Tuesday, July 26, 2011

It's all going to be all right

This has become my mantra. I have to remind myself that, if this cycle is a total failure, it's not a tragedy. We'll still be childless, but  blessed to have each other.

There's already a few glitches going on with this cycle (besides the yellow dog being sick and the office move). The delivery of my FSH was timed so it would be sent to the spouse's workplace before my period came. Somehow they failed to notify him when the meds were delivered. My period (and PMS) arrived, and the meds were not yet in my hands. Only when I was close to hysterics did the spouse finally start making calls and asking questions, until the meds showed up. Thankfully, the icepacks were still half frozen by the time we got them.
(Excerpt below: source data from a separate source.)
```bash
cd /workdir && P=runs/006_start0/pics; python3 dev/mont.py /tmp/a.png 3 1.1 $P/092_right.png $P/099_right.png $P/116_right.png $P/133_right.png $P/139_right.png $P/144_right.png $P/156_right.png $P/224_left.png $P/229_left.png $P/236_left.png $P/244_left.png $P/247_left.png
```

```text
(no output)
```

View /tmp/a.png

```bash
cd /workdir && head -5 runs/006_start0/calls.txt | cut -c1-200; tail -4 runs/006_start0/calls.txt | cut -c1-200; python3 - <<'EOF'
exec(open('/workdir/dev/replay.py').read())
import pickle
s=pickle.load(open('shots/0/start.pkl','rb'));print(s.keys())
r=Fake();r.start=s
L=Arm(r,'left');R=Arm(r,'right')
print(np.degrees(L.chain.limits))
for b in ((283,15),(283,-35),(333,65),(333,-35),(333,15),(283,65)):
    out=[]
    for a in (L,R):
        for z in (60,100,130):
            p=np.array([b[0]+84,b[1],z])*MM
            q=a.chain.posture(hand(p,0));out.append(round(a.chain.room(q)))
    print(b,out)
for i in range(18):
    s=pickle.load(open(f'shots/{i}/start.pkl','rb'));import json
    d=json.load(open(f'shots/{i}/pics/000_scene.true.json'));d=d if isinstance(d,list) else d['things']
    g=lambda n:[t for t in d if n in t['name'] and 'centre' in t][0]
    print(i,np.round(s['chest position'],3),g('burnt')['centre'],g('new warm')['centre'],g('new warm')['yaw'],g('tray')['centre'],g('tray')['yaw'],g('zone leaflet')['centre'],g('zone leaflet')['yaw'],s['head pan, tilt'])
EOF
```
My FSH dose was supposed to increase by 50%, but I got the same amount I got last cycle. My doctor said that would not be a problem, since I could get a refill. But the insurance said I cannot get a refill without the doctor requesting it first. So once more, I am frantically sending emails, hoping the rest of the FSH will arrive on time.

Today was my first day of injections. I talked to the spouse about using the same dose as last cycle so the meds would last longer, but he convinced me to put all my faith in the system and inject the correct dose, hoping that the mess will be solved, otherwise I will run out of FSH by day seven.

By the way, he hates needles. He runs away when I am injecting myself. This time I explained that, even if I don't mind needles, I do hate doing this on my own, as if this were exclusively my problem and he had nothing to do with it. I made him stay with me and watch the whole rite: Disinfecting the area, uncapping the vials, extracting the saline with a syringe, and mixing it with the freeze dried hormone, one vial after the other. He cringed when I disinfected my belly and injected myself. When I was done, we hugged.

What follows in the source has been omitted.